INTERVIEW

En pleine épidémie mondiale de Covid-19, les économies sont en difficulté et chaque pays cherche à prouver sa compétitivité pour attirer de nouveaux investisseurs. A l’instar de la France qui organisait une nouvelle édition – virtuelle – du sommet “Choose France”, réunissant une centaine de chefs d’entreprise, lundi. Objectif : présenter le plan de relance et donner envie aux multinationales d’investir sur le sol national. Et pour l’instant, l’Hexagone ne s’en sort pas trop mal. En 2020, malgré un volume globalement en baisse de 40%, “la France a été parmi les pays les plus attractifs”, devant l’Allemagne ou le Royaume-Uni, a assuré Franck Riester, ministre délégué, chargé du Commerce extérieur et de l’Attractivité, invité d’Europe 1, lundi. 

“Ils sont attentifs à ce qui est fait en France”, souligne le ministre à propos des chefs d’entreprises internationaux. “Ils saluent deux choses dans cette année 2020 : les mesures d’urgence prises pour préserver l’outil économique : les entreprises, leurs salariés. Et deuxièmement ce plan de relance”.

La France a des arguments pour séduire…

Le ministre compte sur l’effet “moyen et long terme” de cette relance massive. “Avec un focus sur à la fois la compétitivité de nos entreprises, avec la baisse des impôts de production. Et puis aussi sur des technologies d’avenir, pour que l’économie française soit plus décarbonée et digitale après la crise.
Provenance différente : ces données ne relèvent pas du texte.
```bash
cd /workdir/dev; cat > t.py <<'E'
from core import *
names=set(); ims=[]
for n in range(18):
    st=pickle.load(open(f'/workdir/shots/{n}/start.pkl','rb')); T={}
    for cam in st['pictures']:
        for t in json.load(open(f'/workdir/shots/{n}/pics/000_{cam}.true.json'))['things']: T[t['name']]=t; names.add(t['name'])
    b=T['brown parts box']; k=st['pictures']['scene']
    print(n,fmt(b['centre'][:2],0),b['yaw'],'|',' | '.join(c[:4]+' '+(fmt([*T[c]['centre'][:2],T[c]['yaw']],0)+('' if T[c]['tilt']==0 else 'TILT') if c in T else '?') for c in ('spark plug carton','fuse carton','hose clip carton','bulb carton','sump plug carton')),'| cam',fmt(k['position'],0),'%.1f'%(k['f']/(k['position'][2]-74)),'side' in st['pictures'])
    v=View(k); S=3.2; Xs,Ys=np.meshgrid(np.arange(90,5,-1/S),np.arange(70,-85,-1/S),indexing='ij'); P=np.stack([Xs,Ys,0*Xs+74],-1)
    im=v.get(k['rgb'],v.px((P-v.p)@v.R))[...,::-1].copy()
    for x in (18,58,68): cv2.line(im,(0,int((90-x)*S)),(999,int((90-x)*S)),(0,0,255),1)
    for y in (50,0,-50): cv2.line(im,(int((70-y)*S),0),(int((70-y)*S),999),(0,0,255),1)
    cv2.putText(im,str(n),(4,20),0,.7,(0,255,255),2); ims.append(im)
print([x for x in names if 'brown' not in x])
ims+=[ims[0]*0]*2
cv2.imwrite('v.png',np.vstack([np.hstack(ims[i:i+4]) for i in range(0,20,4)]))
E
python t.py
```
Et donc plus résiliente et apte à accompagner les investissements des différentes entreprises”, assure-t-il. 

Pour attirer les investisseurs, la France a plusieurs arguments, parmi lesquels un accès au marché européen unique, premier en termes de taille dans le monde, et des talents. “Des femmes et des hommes demandées par les entreprises”, précise Franck Riester. Format virtuel oblige, les traditionnelles grandes annonces d’investissement sur le sol national ont été reportés à cet été, où un sommet “Choose France” taille réelle devrait avoir lieu à Versailles. 

… Mais pas à n’importe quel prix

En revanche, dans certains secteurs clés, pas question d’accepter les investissements à tout prix. Le groupe canadien Couche-Tard s’est ainsi vu refuser dernièrement d’acheter Carrefour, avec un véto de Bercy au nom de la souveraineté alimentaire du pays. Dans un autre registre, l’implantation d’une usine Huawei dans le Bas-Rhin suscite des inquiétudes et les opérateurs télécoms préfèrent collaborer avec des installations européennes pour développer la technologie de la 5G, comme celles de Nokia ou Ericsson, plutôt qu’avec le géant chinois. 

“Dans notre politique aujourd’hui, il y a à la fois la politique d’attractivité, d’amélioration de la compétitivité (…) mais en même temps on veut être plus souverain, moins naïf sur un certain nombre de secteurs ou de fleurons industriels”, explique Franck Riester, qui se défend d’une stigmatisation d’une entreprise ou d’un pays en particulier. “On dit juste que, nous européens, sur des secteurs et technologies stratégiques, on veut garder la main. Il en va de notre protection de données industrielles et privées.”

“Il faut qu’on arrête de subir des décisions qui auront des impacts sur nos filières industriels, notre souveraineté”, réaffirme le ministre chargé du Commerce extérieur. “Venir chez nous ce n’est pas forcément racheter nos entreprises. C’est aussi venir investir dans de nouvelles structures, usines, services”.